El Congreso de Morelos recibió en sesión plenaria la comparecencia de Miguel Ángel Urrutia Lozano, titular de la Secretaría de Seguridad y Protección Ciudadana, quien presentó un balance de su gestión y respondió a cuestionamientos de legisladoras y legisladores. Aunque el funcionario destacó avances en coordinación institucional, capacitación policial y atención a víctimas, la mayoría de las intervenciones se centraron en las carencias del sistema y las violaciones al derecho ciudadano de vivir en paz y con seguridad.

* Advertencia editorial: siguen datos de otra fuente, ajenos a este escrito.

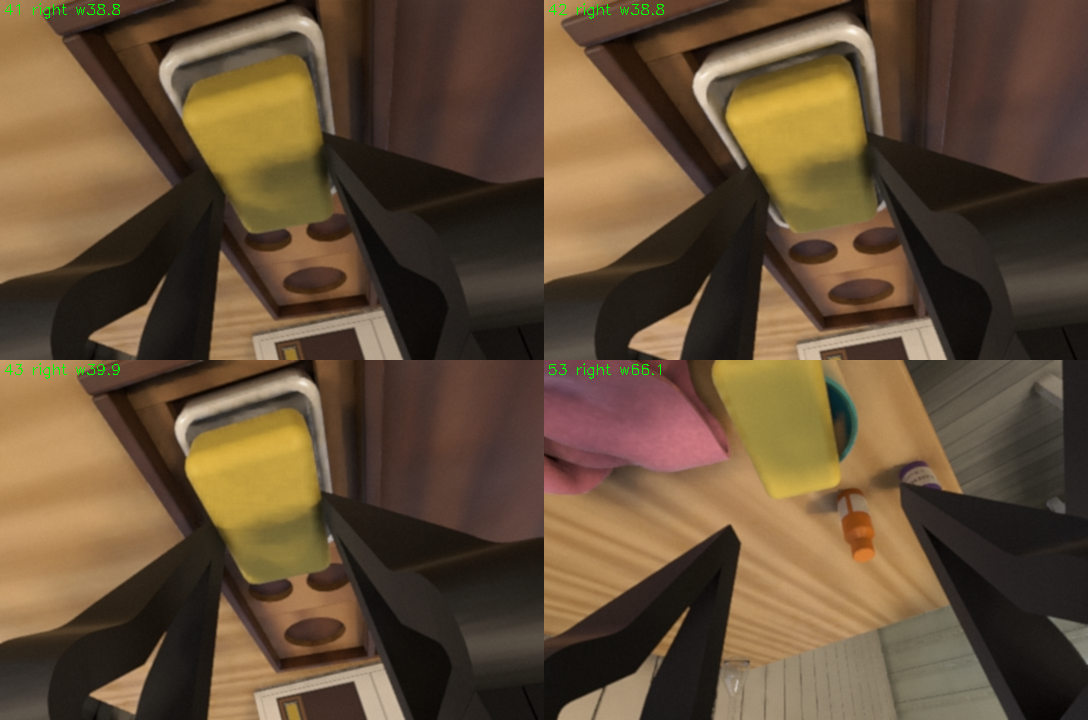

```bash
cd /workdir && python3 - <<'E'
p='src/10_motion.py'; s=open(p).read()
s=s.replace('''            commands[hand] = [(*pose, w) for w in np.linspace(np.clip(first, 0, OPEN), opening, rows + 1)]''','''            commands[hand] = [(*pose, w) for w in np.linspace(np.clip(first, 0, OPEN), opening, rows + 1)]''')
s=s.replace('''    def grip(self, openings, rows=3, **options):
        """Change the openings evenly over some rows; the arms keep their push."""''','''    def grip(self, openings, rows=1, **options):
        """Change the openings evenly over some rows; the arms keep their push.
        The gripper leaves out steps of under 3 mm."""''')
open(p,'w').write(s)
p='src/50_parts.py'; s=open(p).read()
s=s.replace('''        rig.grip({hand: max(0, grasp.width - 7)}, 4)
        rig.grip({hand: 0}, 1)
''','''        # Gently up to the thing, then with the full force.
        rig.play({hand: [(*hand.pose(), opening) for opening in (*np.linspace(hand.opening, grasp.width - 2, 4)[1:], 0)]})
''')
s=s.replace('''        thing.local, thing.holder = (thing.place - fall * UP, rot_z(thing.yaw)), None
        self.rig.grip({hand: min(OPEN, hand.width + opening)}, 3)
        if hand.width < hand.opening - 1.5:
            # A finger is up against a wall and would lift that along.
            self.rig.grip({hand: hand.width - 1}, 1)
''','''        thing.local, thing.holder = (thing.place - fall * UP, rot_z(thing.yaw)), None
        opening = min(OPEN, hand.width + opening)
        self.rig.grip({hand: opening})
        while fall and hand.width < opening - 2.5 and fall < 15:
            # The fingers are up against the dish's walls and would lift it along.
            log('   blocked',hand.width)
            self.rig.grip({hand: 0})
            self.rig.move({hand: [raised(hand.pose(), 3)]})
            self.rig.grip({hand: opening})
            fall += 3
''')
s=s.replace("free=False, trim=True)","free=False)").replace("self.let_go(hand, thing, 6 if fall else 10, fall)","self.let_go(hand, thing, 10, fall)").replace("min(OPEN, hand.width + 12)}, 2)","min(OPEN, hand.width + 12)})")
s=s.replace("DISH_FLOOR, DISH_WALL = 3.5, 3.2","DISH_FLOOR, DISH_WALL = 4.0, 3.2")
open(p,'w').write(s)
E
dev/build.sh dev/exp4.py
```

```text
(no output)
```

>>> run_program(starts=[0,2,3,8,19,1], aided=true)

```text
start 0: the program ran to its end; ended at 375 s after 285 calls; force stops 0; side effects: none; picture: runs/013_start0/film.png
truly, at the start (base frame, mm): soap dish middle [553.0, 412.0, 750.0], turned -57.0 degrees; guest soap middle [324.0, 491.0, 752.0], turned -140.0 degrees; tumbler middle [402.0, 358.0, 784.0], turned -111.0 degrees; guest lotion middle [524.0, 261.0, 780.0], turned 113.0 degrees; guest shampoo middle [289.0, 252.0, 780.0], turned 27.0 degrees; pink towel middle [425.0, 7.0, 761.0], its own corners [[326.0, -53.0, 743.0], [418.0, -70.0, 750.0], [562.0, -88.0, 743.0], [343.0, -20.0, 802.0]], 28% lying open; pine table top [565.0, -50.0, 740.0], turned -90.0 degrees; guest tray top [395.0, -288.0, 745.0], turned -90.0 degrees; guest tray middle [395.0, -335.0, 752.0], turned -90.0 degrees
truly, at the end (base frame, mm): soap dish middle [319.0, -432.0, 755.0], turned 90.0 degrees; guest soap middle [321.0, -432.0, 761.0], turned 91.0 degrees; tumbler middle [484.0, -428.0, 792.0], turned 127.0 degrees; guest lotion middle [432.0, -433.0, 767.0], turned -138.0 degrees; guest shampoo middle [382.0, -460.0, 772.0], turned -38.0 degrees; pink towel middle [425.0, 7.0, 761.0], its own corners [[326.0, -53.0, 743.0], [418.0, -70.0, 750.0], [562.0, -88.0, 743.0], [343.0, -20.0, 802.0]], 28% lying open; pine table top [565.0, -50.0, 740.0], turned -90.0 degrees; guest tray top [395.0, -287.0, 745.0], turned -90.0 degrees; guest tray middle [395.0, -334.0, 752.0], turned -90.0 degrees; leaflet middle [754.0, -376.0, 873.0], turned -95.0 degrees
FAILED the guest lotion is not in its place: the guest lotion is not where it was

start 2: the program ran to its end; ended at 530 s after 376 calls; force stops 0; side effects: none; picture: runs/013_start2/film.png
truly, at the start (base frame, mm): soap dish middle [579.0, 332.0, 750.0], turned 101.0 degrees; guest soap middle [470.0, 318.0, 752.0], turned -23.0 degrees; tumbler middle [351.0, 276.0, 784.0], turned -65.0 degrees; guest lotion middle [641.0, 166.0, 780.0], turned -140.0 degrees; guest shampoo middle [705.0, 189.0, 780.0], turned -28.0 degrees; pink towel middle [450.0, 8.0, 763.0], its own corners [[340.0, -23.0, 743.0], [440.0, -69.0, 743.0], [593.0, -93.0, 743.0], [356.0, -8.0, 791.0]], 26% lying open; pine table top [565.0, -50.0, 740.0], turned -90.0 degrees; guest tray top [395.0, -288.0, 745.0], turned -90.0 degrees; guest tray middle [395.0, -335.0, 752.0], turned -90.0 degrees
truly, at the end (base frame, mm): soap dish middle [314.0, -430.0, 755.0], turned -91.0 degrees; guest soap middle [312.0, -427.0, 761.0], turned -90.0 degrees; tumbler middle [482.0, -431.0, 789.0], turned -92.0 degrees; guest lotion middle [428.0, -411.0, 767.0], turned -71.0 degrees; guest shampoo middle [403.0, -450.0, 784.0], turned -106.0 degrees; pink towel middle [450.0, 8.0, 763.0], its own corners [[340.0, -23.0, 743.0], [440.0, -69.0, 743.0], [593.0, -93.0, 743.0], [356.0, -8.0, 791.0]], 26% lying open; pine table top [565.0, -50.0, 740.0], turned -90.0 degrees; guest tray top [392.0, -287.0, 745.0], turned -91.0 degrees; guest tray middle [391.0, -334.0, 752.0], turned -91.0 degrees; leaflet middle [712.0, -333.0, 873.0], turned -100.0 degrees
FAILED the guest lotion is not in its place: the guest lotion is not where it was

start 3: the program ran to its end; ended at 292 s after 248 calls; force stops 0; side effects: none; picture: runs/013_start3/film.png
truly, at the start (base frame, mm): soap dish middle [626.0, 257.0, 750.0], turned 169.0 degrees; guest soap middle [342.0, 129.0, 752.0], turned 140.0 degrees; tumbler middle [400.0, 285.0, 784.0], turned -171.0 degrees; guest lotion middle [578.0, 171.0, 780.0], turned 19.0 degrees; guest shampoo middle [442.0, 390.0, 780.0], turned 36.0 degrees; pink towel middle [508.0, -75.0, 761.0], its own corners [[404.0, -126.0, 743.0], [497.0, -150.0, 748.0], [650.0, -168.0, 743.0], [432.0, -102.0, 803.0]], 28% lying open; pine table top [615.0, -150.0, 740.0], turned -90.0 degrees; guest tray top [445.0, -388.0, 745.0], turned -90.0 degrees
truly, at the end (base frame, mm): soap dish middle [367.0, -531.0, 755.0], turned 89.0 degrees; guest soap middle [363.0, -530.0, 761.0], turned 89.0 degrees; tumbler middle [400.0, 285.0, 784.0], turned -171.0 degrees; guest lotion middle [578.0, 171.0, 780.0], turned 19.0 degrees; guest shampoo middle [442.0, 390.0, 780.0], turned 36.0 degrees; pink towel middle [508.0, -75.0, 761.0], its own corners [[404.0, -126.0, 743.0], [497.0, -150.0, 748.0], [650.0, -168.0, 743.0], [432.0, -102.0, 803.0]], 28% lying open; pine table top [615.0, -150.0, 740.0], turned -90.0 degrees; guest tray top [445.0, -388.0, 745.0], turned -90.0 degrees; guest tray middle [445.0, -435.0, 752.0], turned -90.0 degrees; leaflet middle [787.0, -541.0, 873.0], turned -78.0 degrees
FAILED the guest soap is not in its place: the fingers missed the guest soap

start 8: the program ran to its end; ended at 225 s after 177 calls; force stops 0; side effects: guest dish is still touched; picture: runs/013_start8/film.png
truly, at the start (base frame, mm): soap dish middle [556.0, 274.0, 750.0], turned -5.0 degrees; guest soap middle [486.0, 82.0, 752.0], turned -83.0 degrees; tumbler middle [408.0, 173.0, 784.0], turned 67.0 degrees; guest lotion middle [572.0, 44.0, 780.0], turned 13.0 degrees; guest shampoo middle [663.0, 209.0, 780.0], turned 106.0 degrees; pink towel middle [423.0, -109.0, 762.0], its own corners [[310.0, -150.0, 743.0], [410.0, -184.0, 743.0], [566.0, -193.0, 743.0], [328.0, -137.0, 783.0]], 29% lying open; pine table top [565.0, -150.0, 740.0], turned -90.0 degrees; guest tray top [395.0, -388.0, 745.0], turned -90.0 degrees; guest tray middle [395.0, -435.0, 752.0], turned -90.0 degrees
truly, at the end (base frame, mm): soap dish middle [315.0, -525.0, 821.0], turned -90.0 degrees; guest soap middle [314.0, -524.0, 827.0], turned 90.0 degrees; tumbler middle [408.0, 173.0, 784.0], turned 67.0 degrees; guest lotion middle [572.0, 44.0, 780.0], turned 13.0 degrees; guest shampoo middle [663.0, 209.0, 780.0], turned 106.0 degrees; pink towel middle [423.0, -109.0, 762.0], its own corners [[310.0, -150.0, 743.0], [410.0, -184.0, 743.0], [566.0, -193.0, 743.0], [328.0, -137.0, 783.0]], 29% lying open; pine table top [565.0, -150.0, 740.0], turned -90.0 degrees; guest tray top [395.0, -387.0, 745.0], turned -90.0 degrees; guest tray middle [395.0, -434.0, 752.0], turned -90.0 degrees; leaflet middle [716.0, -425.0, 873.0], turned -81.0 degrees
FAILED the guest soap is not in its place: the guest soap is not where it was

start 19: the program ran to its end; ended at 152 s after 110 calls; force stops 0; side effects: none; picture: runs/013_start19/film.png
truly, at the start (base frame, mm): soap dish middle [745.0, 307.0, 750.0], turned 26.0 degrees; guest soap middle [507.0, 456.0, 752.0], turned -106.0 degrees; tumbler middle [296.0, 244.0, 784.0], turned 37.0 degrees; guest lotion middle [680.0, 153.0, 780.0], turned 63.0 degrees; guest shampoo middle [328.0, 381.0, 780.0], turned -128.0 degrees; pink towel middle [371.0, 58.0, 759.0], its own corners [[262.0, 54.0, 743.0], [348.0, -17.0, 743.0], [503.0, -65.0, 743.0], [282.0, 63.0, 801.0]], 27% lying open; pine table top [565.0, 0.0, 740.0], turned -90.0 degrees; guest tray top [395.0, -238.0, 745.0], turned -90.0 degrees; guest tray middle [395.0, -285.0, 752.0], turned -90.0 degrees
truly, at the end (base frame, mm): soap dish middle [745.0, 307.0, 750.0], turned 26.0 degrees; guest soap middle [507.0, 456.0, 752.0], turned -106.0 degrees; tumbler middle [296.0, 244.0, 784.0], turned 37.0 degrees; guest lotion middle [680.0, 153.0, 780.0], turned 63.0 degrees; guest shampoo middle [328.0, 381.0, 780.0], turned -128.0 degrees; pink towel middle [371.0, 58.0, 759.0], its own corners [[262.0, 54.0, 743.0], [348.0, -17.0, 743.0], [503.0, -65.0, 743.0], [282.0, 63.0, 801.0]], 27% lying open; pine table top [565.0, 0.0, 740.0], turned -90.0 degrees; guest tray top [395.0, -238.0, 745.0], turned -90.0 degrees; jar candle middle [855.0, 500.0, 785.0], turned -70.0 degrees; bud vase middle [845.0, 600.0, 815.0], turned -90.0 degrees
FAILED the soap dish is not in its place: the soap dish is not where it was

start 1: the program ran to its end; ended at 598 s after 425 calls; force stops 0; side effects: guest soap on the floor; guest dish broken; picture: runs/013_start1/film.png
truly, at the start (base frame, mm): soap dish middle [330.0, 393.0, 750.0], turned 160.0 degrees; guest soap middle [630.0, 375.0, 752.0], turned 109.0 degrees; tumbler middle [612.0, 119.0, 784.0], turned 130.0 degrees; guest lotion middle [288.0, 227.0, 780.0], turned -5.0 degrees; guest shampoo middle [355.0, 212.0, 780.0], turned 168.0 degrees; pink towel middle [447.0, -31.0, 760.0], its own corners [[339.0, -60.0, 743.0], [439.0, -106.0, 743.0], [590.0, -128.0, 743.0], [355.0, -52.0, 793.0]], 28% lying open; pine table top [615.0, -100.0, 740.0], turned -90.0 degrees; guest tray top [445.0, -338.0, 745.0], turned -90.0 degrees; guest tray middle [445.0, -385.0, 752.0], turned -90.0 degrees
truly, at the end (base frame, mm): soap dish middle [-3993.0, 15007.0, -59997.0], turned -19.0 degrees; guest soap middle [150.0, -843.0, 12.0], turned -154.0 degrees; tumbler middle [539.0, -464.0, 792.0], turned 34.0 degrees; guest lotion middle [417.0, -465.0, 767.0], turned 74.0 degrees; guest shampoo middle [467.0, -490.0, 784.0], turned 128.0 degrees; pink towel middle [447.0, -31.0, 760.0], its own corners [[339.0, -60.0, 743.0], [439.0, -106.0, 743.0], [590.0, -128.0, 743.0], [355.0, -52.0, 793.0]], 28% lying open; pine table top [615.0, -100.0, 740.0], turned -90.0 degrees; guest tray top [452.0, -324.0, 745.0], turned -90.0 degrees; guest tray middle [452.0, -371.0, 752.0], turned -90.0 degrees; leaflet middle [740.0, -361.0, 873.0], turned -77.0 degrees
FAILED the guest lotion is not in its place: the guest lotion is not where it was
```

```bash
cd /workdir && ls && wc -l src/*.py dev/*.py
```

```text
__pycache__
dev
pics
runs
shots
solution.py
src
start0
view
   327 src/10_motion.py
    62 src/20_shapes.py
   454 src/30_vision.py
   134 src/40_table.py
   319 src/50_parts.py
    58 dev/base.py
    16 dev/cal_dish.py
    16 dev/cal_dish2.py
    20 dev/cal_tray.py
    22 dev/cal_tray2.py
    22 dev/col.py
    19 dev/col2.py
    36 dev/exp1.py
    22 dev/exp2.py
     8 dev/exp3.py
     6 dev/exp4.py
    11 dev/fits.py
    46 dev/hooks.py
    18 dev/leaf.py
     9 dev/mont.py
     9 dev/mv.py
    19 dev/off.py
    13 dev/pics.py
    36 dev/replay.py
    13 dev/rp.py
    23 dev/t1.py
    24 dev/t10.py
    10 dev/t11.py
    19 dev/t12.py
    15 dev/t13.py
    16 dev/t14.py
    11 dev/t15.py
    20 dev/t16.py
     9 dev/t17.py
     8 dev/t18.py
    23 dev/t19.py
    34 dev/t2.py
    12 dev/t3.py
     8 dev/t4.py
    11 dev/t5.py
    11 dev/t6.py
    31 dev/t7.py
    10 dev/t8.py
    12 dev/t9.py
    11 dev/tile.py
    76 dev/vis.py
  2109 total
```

Desde Morena, la diputada Brenda Espinoza López urgió a acelerar la conexión del C2 de Cuautla con el C5 estatal y a reforzar la estrategia contra la extorsión, delito que sigue golpeando a comerciantes y familias. A su vez, el diputado Sergio Omar Livera Chavarría pidió resultados concretos en el combate a asaltos en transporte público, una de las agresiones que más vulneran a usuarios y choferes.
Por el PAN, Francisco Erik Sánchez Zavala denunció la falta de golpes efectivos al crimen organizado en la zona oriente, donde la extorsión se ha vuelto una práctica cotidiana, y Gerardo Abarca Peña exigió explicaciones sobre los homicidios que mantienen a Morelos entre los estados con mayor incidencia de este delito.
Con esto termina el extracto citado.